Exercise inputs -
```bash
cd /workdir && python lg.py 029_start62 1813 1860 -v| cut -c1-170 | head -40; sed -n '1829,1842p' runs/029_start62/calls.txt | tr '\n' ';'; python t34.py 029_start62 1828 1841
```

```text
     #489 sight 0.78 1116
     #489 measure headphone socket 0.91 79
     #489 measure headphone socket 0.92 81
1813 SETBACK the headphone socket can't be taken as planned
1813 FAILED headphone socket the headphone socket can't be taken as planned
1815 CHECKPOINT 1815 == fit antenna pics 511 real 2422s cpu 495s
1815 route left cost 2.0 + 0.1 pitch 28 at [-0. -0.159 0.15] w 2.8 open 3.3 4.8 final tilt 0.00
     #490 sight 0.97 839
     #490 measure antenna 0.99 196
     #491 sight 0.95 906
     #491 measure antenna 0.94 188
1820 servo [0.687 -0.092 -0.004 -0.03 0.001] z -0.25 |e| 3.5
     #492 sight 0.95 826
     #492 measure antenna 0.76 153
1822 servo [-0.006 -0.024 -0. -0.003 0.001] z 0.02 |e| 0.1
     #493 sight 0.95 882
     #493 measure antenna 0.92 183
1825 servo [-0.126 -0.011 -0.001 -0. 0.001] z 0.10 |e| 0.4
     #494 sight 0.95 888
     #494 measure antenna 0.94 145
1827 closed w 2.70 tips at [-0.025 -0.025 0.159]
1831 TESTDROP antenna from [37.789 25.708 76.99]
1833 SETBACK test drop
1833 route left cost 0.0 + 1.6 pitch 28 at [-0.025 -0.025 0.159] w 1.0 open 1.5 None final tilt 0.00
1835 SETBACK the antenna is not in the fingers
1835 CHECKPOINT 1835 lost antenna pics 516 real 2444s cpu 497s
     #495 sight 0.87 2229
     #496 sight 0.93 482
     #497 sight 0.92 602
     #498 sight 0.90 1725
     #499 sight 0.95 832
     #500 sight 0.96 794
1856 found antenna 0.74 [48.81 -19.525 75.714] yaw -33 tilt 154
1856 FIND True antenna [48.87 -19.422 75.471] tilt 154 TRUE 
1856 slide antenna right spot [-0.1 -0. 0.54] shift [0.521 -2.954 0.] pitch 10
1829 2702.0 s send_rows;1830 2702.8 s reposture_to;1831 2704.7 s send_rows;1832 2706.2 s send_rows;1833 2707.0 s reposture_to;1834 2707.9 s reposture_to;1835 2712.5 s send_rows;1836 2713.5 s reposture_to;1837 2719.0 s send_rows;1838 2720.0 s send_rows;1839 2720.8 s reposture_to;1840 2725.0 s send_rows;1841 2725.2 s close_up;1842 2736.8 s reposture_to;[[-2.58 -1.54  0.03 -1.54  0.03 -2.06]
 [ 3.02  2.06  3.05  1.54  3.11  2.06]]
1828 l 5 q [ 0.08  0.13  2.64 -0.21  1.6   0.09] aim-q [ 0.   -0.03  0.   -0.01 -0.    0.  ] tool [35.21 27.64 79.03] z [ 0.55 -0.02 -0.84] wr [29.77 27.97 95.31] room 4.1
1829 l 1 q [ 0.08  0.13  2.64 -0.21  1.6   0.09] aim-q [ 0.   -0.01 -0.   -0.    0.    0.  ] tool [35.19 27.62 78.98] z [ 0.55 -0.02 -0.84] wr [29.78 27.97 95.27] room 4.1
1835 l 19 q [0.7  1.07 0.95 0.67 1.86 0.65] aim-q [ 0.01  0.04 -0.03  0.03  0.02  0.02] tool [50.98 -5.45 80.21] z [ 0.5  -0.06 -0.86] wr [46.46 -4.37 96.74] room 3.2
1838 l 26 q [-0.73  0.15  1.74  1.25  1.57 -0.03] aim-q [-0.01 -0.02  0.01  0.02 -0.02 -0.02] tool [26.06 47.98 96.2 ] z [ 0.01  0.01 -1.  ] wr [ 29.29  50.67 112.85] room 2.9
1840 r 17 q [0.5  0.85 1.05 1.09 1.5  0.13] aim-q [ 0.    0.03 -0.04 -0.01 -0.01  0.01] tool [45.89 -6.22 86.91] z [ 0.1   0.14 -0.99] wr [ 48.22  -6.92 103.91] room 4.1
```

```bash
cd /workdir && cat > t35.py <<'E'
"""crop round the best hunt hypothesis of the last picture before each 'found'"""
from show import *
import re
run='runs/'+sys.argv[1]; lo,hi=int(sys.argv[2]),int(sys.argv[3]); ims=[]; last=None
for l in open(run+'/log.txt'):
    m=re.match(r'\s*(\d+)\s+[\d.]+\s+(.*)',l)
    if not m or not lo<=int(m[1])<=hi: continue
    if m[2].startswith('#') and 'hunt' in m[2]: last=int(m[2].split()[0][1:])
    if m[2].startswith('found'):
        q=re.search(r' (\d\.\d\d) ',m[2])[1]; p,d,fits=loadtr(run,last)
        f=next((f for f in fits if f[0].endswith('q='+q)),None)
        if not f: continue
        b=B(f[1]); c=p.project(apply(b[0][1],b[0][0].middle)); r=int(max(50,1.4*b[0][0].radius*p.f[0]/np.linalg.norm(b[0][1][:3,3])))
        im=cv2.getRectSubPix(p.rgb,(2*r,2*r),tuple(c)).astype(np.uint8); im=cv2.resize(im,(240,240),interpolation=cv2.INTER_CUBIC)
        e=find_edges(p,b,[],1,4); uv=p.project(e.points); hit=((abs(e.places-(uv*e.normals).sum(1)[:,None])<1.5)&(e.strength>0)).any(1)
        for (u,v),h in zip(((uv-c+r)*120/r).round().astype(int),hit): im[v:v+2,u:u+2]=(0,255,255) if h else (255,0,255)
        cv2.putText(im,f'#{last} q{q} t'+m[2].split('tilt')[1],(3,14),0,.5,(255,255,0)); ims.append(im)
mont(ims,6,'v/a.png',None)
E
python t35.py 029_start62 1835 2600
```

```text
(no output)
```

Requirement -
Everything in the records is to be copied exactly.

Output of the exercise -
```bash
cd /workdir && python lg.py 029_start62 1813 1860 -v| cut -c1-170 | head -40; sed -n '1829,1842p' runs/029_start62/calls.txt | tr '\n' ';'; python t34.py 029_start62 1828 1841
```

```text
     #489 sight 0.78 1116
     #489 measure headphone socket 0.91 79
     #489 measure headphone socket 0.92 81
1813 SETBACK the headphone socket can't be taken as planned
1813 FAILED headphone socket the headphone socket can't be taken as planned
1815 CHECKPOINT 1815 == fit antenna pics 511 real 2422s cpu 495s
1815 route left cost 2.0 + 0.1 pitch 28 at [-0. -0.159 0.15] w 2.8 open 3.3 4.8 final tilt 0.00
     #490 sight 0.97 839
     #490 measure antenna 0.99 196
     #491 sight 0.95 906
     #491 measure antenna 0.94 188
1820 servo [0.687 -0.092 -0.004 -0.03 0.001] z -0.25 |e| 3.5
     #492 sight 0.95 826
     #492 measure antenna 0.76 153
1822 servo [-0.006 -0.024 -0. -0.003 0.001] z 0.02 |e| 0.1
     #493 sight 0.95 882
     #493 measure antenna 0.92 183
1825 servo [-0.126 -0.011 -0.001 -0. 0.001] z 0.10 |e| 0.4
     #494 sight 0.95 888
     #494 measure antenna 0.94 145
1827 closed w 2.70 tips at [-0.025 -0.025 0.159]
1831 TESTDROP antenna from [37.789 25.708 76.99]
1833 SETBACK test drop
1833 route left cost 0.0 + 1.6 pitch 28 at [-0.025 -0.025 0.159] w 1.0 open 1.5 None final tilt 0.00
1835 SETBACK the antenna is not in the fingers
1835 CHECKPOINT 1835 lost antenna pics 516 real 2444s cpu 497s
     #495 sight 0.87 2229
     #496 sight 0.93 482
     #497 sight 0.92 602
     #498 sight 0.90 1725
     #499 sight 0.95 832
     #500 sight 0.96 794
1856 found antenna 0.74 [48.81 -19.525 75.714] yaw -33 tilt 154
1856 FIND True antenna [48.87 -19.422 75.471] tilt 154 TRUE 
1856 slide antenna right spot [-0.1 -0. 0.54] shift [0.521 -2.954 0.] pitch 10
1829 2702.0 s send_rows;1830 2702.8 s reposture_to;1831 2704.7 s send_rows;1832 2706.2 s send_rows;1833 2707.0 s reposture_to;1834 2707.9 s reposture_to;1835 2712.5 s send_rows;1836 2713.5 s reposture_to;1837 2719.0 s send_rows;1838 2720.0 s send_rows;1839 2720.8 s reposture_to;1840 2725.0 s send_rows;1841 2725.2 s close_up;1842 2736.8 s reposture_to;[[-2.58 -1.54  0.03 -1.54  0.03 -2.06]
 [ 3.02  2.06  3.05  1.54  3.11  2.06]]
1828 l 5 q [ 0.08  0.13  2.64 -0.21  1.6   0.09] aim-q [ 0.   -0.03  0.   -0.01 -0.    0.  ] tool [35.21 27.64 79.03] z [ 0.55 -0.02 -0.84] wr [29.77 27.97 95.31] room 4.1
1829 l 1 q [ 0.08  0.13  2.64 -0.21  1.6   0.09] aim-q [ 0.   -0.01 -0.   -0.    0.    0.  ] tool [35.19 27.62 78.98] z [ 0.55 -0.02 -0.84] wr [29.78 27.97 95.27] room 4.1
1835 l 19 q [0.7  1.07 0.95 0.67 1.86 0.65] aim-q [ 0.01  0.04 -0.03  0.03  0.02  0.02] tool [50.98 -5.45 80.21] z [ 0.5  -0.06 -0.86] wr [46.46 -4.37 96.74] room 3.2
1838 l 26 q [-0.73  0.15  1.74  1.25  1.57 -0.03] aim-q [-0.01 -0.02  0.01  0.02 -0.02 -0.02] tool [26.06 47.98 96.2 ] z [ 0.01  0.01 -1.  ] wr [ 29.29  50.67 112.85] room 2.9
1840 r 17 q [0.5  0.85 1.05 1.09 1.5  0.13] aim-q [ 0.    0.03 -0.04 -0.01 -0.01  0.01] tool [45.89 -6.22 86.91] z [ 0.1   0.14 -0.99] wr [ 48.22  -6.92 103.91] room 4.1
```

```bash
cd /workdir && cat > t35.py <<'E'
"""crop round the best hunt hypothesis of the last picture before each 'found'"""
from show import *
import re
run='runs/'+sys.argv[1]; lo,hi=int(sys.argv[2]),int(sys.argv[3]); ims=[]; last=None
for l in open(run+'/log.txt'):
    m=re.match(r'\s*(\d+)\s+[\d.]+\s+(.*)',l)
    if not m or not lo<=int(m[1])<=hi: continue
    if m[2].startswith('#') and 'hunt' in m[2]: last=int(m[2].split()[0][1:])
    if m[2].startswith('found'):
        q=re.search(r' (\d\.\d\d) ',m[2])[1]; p,d,fits=loadtr(run,last)
        f=next((f for f in fits if f[0].endswith('q='+q)),None)
        if not f: continue
        b=B(f[1]); c=p.project(apply(b[0][1],b[0][0].middle)); r=int(max(50,1.4*b[0][0].radius*p.f[0]/np.linalg.norm(b[0][1][:3,3])))
        im=cv2.getRectSubPix(p.rgb,(2*r,2*r),tuple(c)).astype(np.uint8); im=cv2.resize(im,(240,240),interpolation=cv2.INTER_CUBIC)
        e=find_edges(p,b,[],1,4); uv=p.project(e.points); hit=((abs(e.places-(uv*e.normals).sum(1)[:,None])<1.5)&(e.strength>0)).any(1)
        for (u,v),h in zip(((uv-c+r)*120/r).round().astype(int),hit): im[v:v+2,u:u+2]=(0,255,255) if h else (255,0,255)
        cv2.putText(im,f'#{last} q{q} t'+m[2].split('tilt')[1],(3,14),0,.5,(255,255,0)); ims.append(im)
mont(ims,6,'v/a.png',None)
E
python t35.py 029_start62 1835 2600
```

```text
(no output)
```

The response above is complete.